Как любую теорию, данную точку зрения не стоит абсолютизировать. Тем более что процесс далеко не очевиден и развивается неоднородно, несинхронно в разных регионах планеты. Тот же Д. Нейсбит диалектически рассматривает эту проблему, замечая: «Наш мир — не мир “или — или”. И слово, и образ сохранятся. Но во многих случаях визуальные образы заменят письменное слово, а иллюстрации заменят вербальное повествование. В рамках меняющегося взаимодействия слова и образа преобладать будет визуальный образ. Задача в том, чтобы в каждом роде деятельности найти оптимальное соотношение слова и образа»[44]. Понятно, что эта парадигма и сейчас сохраняет важность как для практикующих профессионалов, так и для тех, кто постигает азы радио- и тележурналистики.
Не стоит игнорировать и аудиторный фактор. Нынешний массовый телезритель в основном предпочитает визуальный канал восприятия информации. Об этом есть немало достоверных и качественных исследований[45]. Данное обстоятельство не могут не учитывать те, кто планирует создание контента в строго очерченных форматных и жанровых рамках в виде единицы эфирного контента определенной продолжительности. Как указывает Е. Сальникова, «для нынешнего телевидения важно, чтобы телевизор был включен, а не чтобы зритель его внимательно смотрел. Ставка делается на информацию, которая проникает в сознание воспринимающего субъекта независимо от его целенаправленного стремления эту информацию получить. Для всех этих целей идеально подходит именно жанровое телевидение»[46].

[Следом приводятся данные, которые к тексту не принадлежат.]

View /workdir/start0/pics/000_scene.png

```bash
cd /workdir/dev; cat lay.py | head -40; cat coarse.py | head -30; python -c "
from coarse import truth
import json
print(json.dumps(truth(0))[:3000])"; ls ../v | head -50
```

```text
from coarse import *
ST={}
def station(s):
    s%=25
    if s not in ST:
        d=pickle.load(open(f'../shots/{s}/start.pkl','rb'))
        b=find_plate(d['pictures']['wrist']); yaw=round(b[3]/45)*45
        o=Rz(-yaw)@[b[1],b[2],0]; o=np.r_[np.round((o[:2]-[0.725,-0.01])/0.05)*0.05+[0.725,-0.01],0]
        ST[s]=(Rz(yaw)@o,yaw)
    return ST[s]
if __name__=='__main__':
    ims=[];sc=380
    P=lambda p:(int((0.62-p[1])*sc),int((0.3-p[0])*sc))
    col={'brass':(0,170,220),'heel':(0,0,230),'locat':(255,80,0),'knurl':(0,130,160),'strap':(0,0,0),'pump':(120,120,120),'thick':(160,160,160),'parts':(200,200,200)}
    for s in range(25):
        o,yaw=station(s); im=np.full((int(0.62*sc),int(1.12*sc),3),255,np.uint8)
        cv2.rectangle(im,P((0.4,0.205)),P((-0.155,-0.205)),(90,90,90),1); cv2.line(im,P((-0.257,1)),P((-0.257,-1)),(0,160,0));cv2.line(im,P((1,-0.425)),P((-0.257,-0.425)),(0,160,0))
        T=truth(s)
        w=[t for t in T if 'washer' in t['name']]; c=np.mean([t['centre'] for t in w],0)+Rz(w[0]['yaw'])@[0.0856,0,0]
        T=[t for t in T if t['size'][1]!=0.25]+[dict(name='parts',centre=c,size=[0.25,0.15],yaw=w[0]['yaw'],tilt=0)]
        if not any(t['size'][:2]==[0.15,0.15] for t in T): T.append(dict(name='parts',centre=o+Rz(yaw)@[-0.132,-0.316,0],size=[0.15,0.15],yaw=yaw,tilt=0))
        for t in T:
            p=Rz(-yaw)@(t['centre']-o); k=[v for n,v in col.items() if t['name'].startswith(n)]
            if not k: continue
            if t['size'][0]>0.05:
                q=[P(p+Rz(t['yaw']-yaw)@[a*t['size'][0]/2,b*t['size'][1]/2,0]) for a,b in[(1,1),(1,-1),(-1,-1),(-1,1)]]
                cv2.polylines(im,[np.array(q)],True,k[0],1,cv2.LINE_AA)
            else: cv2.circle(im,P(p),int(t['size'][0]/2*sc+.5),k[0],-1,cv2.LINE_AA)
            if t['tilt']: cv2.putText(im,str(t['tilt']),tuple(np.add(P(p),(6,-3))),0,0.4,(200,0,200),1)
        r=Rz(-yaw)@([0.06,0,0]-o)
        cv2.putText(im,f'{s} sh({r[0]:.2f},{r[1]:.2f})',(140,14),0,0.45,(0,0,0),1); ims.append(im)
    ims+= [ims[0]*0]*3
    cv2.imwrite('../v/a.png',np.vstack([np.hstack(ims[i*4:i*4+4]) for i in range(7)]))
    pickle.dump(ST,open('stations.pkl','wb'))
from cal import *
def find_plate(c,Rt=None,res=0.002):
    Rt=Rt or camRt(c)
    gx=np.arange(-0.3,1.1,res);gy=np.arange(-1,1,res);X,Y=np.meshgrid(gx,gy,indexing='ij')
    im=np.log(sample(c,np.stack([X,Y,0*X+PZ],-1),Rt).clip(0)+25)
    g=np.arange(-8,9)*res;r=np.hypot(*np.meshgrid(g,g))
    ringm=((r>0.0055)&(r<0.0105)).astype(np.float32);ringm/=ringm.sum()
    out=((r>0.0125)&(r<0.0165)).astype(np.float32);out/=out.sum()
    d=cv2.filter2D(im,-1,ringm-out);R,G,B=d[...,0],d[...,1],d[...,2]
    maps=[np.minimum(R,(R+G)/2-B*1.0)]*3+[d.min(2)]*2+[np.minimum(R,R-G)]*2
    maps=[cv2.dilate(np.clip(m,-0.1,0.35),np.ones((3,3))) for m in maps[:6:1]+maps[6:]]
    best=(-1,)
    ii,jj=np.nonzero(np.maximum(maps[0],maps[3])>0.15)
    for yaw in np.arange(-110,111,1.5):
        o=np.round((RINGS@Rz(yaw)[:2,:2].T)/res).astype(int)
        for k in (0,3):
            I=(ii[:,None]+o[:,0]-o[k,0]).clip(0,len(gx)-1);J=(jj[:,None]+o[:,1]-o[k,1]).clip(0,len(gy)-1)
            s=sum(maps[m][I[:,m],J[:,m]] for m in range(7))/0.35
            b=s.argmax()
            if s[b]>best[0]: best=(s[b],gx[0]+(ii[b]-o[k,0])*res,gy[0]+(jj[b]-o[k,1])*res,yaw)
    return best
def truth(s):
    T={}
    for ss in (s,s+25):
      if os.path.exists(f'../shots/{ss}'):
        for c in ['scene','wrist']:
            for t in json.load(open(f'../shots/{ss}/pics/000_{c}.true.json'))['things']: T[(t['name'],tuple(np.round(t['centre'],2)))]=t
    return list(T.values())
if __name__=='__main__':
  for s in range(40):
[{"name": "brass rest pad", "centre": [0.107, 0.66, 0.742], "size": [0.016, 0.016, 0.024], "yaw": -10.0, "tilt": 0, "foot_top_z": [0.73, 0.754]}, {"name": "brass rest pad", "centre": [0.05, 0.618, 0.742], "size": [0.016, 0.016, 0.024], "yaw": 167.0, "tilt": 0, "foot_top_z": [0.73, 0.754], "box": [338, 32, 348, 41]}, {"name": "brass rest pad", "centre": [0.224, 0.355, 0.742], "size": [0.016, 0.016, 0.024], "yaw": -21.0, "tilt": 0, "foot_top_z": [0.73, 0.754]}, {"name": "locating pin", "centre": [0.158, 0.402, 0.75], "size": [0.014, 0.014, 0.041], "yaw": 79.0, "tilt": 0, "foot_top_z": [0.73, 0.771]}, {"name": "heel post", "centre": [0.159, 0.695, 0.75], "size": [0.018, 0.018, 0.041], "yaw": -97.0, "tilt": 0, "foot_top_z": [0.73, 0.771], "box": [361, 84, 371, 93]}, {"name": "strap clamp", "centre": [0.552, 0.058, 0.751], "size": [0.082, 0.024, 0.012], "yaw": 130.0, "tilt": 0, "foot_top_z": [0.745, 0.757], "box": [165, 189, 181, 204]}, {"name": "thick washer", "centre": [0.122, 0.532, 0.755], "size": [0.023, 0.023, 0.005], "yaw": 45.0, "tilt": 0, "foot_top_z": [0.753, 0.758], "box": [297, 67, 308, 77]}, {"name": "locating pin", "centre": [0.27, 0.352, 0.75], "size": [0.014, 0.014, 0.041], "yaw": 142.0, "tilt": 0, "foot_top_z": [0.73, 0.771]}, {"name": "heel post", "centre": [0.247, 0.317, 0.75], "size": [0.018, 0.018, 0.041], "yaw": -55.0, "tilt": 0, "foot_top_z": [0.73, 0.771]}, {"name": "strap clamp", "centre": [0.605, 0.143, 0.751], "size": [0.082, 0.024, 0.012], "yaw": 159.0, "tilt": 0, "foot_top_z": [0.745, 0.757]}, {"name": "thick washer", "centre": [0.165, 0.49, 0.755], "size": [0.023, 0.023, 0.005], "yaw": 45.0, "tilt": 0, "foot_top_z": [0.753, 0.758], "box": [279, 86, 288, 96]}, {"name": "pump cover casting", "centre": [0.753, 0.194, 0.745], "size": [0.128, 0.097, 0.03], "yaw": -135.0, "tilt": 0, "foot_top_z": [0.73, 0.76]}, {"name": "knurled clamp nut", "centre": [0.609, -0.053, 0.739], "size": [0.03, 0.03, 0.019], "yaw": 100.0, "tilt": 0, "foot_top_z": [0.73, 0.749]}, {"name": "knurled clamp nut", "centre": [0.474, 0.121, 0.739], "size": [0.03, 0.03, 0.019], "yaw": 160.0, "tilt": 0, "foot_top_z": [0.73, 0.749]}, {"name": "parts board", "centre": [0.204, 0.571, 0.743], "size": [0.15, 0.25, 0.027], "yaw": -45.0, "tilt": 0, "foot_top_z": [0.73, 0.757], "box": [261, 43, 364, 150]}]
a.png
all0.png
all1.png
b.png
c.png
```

Как не вспомнить замечание А. C. Пушкина, высказанное им в статье «О народной драме и драме “Марфа Посадница”» (1830): «Смех, жалость и ужас суть три струны нашего воображения, потрясаемые драматическим волшебством»[47]. Прошло время, и теперь нет нужды отделять страхи, порождаемые реальностью, от фобий, которые буквально «вгрызаются» в жизнь, сознание аудитории через восприятие соответствующего аудиовизуального контента. Они слились в едином хронотопе нового информационного пространства. Такая атмосфера, порождаемая отчасти манипулятивным воздействием СМИ, и формирует в обществе ауру, которую можно описать названием фильма немецкого режиссера Райнера-Вернера Фассбиндера 1973 года — «Страх съедает душу».
Свою лепту в создание атмосферы неуверенности, разного рода негативных ожиданий читателей, слушателей и зрителей внесли не только СМИ, но и отдельно взятые журналисты. Неслучайно или случайно, но дестабилизация психического здоровья аудитории (а следовательно, и всей нации), находящейся у радиоприемников и телевизоров, происходит в режиме обвального увлечения мистикой, апокалиптическими прогнозами и страха как доминирующей темы многих журналистских материалов.